"A realistic assessment of the fair value these (sic) business could potentially result in write down over time of about Rs 118,000 crores." That was how Cyrus Mistry summed up the challenges within the Tata group in his letter dated 25 October 2016 immediately after his removal as the chairman of the board of Tata Sons. This naturally set off alarm bells amongst investors, especially small and institutional. After all, a sum of ₹1.18 lakh crores represents approximately 1% of India's GDP. And that is no small number. While Mistry has indeed broadly indicated the group could face this "potential write down," one is not any wiser even after reading his letter several times over as to the precise amounts and group companies to which they relate.
Lesser mortals have faced the fury of the market regulator SEBI for far milder statements.
Naturally, this raises several fundamental questions on the role of the board, independent directors, market regulator SEBI and more particularly Cyrus Mistry himself. At the core of the charge laid out by Mistry is that he inherited a challenging legacy, did everything that he could to effectuate a turnaround and yet was unsuccessful simply because of the legacy overhang. Summarising his position, Mistry adds in his letter:
"After my appointment, the Articles of Association were modified, changing the rules of engagement between the Trusts, the Board of Tata Sons, the Chairman, and the operating companies. Inappropriate interpretation indeed followed, and as elaborated below, it severely constrained the ability of the group to engineer the necessary turnaround."

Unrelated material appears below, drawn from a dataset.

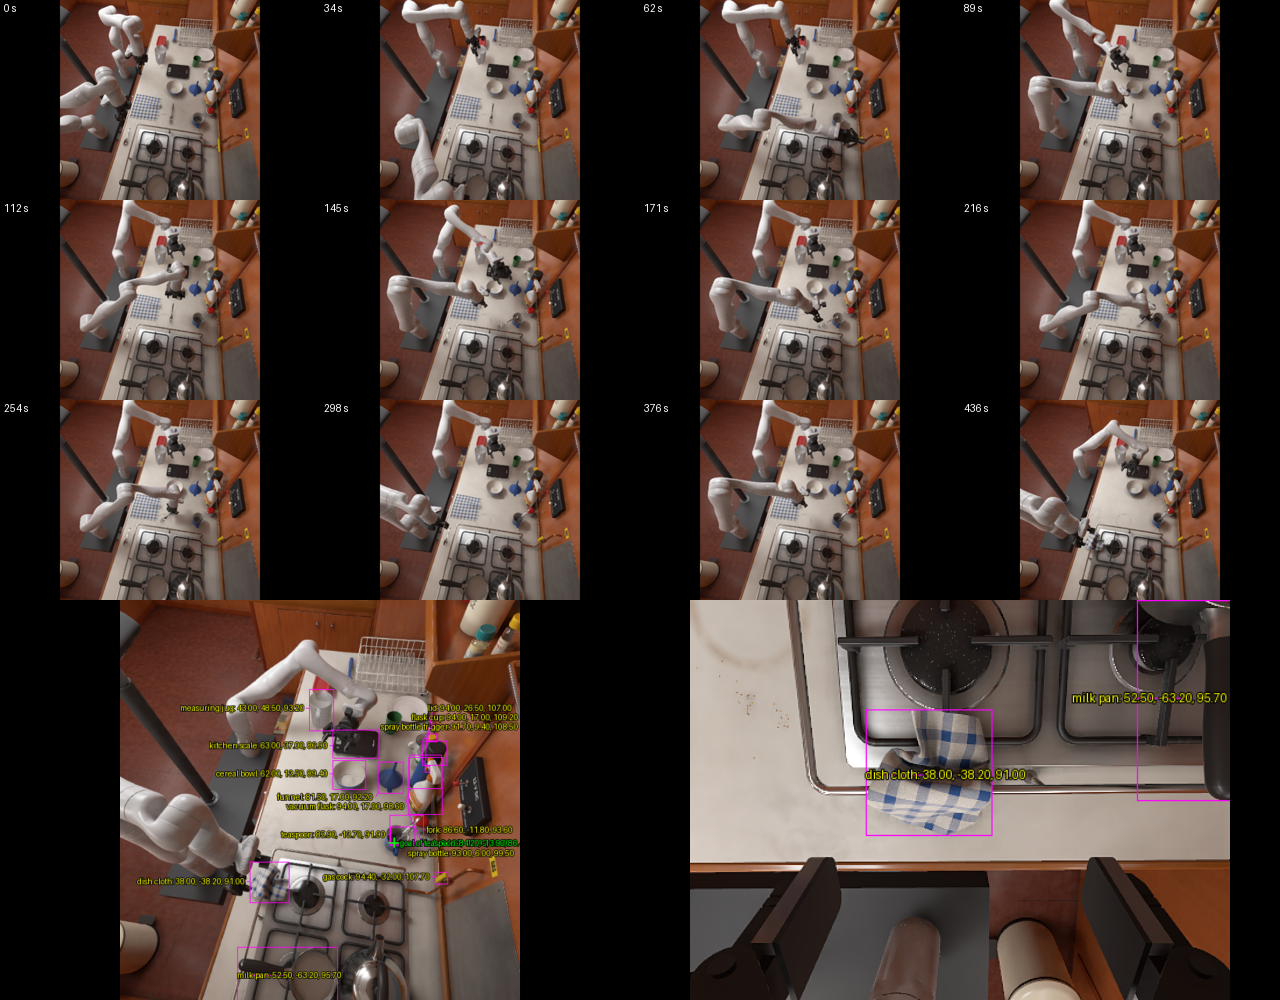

Implicit in this argument is that the group indeed had legacy issues at the time of his appointment. If so, questions follow. Did Mistry know about these issues? If so, when? And if he knew of these issues, did he bring them to the attention of the board? If he did bring it to the attention of the board, what was the outcome? If not, why was he not proactive in surfacing these issues prior to his being ousted as chairman of Tata Sons? Or did he know of these only on 24 October, 2016? Remember, Mistry is no stranger to the Tata Group and has been associated with it at the board level for over a decade, including being deputy chairman for a year in 2011 before becoming a full-time chairman of the Tata Sons board in 2012. Despite such a long association with the group at the board level, Mistry claims:
"I am not sure if the individual board members and the trustees truly appreciated the extent of the problems I had inherited. I cannot blame them, for I myself, as a non-executive director, did not have a clear grasp of the gravity of the issues involved."
And that—lack of a clear grasp of the gravity of the issues involved—according to most neutral observers, is the crux of the issue.
Historically, it may be noted that the group was governed with a three-tier structure viz., Tata Trusts, Tata Sons and the operating companies with certain members occupying positions in all three levels of the Group. This structure led to seamless communication of information from the operating companies and guidance from the Trusts through Tata Sons. Mistry dismantled this tried and tested three-tiered structure and in its stead formed a new management vehicle, Group Executive Council (GEC), obviously packed with people whom he trusted. This idea was genetically alien to the Group and created an alternate power structure. Critically, it reported at a functional level only to Mistry and he, one understands, in turn was the sole contact point between the Trusts, Tata Sons and the operating companies. Needless to emphasise, this structure did not evolve to deal with the dynamics of the group, leading to loss of communication. And once communication was lost, trust too was quick to go.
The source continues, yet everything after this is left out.